Yeah - start that thread NOW!!!

DocTee
May 14 2008 05:00 PM

If I knew how to Split, as opposed to start a new one, I would. But then we'd lose the introdcutory posts, no? If you're game, have at it.

DocTee
May 14 2008 05:02 PM

"Softness in his eyes, iron in his thighs"

WTF? I take back that earlier comment about this being my favorite childhood cartoon!

Valadius
May 14 2008 05:32 PM

I loved Speed Racer as a kid.

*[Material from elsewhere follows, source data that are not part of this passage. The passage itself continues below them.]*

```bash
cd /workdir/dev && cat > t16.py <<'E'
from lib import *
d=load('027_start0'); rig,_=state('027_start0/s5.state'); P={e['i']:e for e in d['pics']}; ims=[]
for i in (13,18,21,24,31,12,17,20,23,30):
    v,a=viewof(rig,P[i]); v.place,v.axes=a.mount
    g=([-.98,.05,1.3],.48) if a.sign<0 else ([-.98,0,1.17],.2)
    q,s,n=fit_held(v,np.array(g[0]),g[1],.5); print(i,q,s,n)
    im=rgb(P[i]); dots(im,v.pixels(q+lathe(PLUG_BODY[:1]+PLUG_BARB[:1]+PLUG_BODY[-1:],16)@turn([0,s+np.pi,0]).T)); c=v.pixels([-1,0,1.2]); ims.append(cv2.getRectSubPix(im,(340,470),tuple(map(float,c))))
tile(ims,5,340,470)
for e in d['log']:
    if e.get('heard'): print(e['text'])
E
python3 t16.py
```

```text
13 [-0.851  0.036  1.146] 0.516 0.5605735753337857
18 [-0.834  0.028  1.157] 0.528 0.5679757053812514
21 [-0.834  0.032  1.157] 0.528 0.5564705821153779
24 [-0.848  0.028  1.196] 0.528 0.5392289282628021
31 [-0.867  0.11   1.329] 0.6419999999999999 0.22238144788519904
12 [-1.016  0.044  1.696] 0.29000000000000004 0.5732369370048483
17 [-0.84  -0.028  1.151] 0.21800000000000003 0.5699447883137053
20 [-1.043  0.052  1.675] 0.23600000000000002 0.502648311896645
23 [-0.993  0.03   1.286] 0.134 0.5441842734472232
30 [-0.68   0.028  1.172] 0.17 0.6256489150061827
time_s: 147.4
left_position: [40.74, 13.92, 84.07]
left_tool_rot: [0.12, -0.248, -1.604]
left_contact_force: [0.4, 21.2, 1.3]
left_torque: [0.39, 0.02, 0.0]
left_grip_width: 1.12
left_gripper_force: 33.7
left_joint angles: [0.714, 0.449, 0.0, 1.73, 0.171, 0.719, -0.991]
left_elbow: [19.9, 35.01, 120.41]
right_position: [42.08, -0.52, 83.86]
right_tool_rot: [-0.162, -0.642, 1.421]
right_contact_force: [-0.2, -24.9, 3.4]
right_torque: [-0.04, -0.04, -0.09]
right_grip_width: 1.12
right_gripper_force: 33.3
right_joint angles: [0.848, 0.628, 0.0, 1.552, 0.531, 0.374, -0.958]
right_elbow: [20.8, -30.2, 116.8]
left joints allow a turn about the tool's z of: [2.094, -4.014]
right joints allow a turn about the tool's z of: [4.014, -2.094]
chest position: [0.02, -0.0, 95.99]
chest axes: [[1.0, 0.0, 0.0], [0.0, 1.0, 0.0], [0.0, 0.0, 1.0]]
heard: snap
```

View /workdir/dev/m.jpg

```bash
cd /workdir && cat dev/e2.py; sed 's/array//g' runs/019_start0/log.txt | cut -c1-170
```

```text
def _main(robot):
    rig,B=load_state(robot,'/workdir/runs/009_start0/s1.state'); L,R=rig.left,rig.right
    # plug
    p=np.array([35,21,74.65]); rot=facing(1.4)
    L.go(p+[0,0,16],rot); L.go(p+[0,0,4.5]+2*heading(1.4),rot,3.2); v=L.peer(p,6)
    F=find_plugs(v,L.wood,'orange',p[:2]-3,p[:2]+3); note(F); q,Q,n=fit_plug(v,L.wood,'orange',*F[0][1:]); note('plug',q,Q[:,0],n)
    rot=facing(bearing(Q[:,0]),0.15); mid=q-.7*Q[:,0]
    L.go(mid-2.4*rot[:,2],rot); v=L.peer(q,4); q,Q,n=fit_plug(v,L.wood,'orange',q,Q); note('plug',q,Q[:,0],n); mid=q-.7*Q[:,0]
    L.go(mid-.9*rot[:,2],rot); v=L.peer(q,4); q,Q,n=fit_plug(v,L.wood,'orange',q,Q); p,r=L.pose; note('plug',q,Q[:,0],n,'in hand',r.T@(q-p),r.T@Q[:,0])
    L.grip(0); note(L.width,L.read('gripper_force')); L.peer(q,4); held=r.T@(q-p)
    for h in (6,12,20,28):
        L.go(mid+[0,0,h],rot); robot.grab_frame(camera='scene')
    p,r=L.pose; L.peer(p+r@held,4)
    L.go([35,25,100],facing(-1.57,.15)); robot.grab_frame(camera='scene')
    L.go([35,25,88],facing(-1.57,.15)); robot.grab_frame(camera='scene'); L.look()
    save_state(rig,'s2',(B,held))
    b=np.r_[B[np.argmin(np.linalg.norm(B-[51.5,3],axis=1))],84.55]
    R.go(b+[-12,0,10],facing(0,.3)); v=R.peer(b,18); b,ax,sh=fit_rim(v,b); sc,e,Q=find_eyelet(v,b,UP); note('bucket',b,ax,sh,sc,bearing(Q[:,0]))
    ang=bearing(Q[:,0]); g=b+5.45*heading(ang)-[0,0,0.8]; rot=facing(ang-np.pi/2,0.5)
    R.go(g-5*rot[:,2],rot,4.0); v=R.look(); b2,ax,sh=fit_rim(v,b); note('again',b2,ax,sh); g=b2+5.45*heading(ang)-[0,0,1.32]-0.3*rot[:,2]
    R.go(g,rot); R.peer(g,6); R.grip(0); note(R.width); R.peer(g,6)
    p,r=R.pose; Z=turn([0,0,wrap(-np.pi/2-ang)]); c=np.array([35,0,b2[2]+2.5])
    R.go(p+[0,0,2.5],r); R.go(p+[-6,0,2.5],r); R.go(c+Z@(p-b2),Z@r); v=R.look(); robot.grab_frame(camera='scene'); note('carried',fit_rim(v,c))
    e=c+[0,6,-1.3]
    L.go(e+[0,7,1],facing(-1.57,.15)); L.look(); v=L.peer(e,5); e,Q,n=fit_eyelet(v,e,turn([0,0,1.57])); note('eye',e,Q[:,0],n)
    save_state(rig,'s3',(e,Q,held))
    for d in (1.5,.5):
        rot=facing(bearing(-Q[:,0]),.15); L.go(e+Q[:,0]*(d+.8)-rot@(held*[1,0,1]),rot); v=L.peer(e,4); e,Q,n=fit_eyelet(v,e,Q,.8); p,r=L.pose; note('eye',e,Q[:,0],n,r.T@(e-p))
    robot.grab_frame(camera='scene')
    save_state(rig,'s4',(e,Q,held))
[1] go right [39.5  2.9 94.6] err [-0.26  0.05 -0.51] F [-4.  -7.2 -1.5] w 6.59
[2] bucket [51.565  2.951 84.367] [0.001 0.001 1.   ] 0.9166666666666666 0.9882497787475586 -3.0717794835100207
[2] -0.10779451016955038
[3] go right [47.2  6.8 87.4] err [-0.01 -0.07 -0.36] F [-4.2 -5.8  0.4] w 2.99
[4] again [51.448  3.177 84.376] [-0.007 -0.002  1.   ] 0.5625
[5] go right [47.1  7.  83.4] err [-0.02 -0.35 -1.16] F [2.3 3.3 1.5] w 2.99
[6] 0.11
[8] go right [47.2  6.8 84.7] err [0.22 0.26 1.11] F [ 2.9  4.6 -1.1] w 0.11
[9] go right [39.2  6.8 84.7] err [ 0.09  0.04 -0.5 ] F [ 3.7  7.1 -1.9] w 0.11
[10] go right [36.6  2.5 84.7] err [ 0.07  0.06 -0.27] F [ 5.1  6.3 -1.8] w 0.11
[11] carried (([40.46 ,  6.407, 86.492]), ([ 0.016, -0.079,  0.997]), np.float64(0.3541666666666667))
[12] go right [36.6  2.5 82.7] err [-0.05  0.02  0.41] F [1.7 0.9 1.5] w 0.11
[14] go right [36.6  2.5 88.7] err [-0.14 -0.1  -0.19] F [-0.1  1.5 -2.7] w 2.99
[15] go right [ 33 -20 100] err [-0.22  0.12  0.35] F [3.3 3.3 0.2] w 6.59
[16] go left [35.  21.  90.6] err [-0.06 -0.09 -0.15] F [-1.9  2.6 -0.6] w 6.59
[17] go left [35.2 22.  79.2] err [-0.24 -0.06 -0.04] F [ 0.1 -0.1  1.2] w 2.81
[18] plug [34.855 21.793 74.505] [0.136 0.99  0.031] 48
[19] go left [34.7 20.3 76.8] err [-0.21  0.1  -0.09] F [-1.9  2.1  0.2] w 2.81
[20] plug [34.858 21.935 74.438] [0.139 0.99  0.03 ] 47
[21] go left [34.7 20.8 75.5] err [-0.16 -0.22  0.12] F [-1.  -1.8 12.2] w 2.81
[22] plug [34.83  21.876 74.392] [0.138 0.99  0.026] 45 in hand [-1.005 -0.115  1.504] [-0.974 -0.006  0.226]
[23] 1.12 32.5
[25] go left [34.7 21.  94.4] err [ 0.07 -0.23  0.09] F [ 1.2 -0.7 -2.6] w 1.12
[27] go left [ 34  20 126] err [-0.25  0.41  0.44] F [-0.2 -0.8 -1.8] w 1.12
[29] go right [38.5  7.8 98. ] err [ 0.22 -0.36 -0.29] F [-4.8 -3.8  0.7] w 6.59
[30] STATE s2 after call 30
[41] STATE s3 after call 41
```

I remember the buttons on the wheel that made the car jump and buzzsaws come out the front, and the little brother and Chim-Chim always in the trunk.

Vic Sage
May 15 2008 03:52 PM

In the mid-60s, US broadcasters starting buying Japanese "anime" (cartoons), and dubbing them into English, for domestic audiences.

After their initila runs, these shows, including Astroboy (1963-66), Gigantor (1964), Tobor the 8th Man (1965), Kimba the White lion (1965) and Speed Racer (1967-68), went into syndication on weekday afternoons from the late 60s into the early 70s.

They were unlike anything else i'd seen, and they had a huge impact on me, especially Speed Racer. The show had a subtext about family and honor that marked it as particularly Japanese in its cultural viewpoint, and a level of violence uncommon in u.s. kiddie fare. The Mach 5 was the coolest car ever, Spritle had a monkey for a playmate, and oh, that song!

John Cougar Lunchbucket
May 15 2008 06:39 PM

I liked Gigantor, as I remember it.

AG/DC
May 15 2008 07:06 PM

Battle of the Planets made me the man I am today.

Rockin' Doc
May 15 2008 08:09 PM

Vic Sage - "After their initila runs, these shows, including Astroboy (1963-66), Gigantor (1964), Tobor the 8th Man (1965), Kimba the White lion (1965) and Speed Racer (1967-68), went into syndication on weekday afternoons from the late 60s into the early 70s."

Speed Racer is the only one of the group I have any recollection of from my childhood. Of course it may have something to do with having spent 1964-1966 in Adana, Turkey. It wasn't until moving to southern Califoirnia in the fall of 1966 that I became acquainted with cartoons. I remember being big on the aforementioned Top Cat and The Flintstones as well as Space Ghost, Jonny Quest and my all time favorite, (Wile E.) Coyote and the Road Runner.

Vic Sage
May 16 2008 10:24 AM

Battle of the Planets made me the man I am today.


Battle of the Planets (1978-1985) was part of the second wave of anime, cashing in on the SF craze caused by STAR WARS. This second wave washed over the US in the 1980s with shows like Gundam (1979), Starblazers (1979), Transformers (1984), Fist of the North Star (1984), Robotech: Macross (1985), Lensman (1987), Ranma 1/2 (1988), and Dragon Ball Z (1989).

AG/DC
May 16 2008 10:30 AM

Yeah, but none of them made me anything.

Vic Sage
May 16 2008 10:41 AM

The Third Wave of anime, if anyone cares, can be seen in the invasion of Pokemon and YuGiOh in the late 90s, through the present day.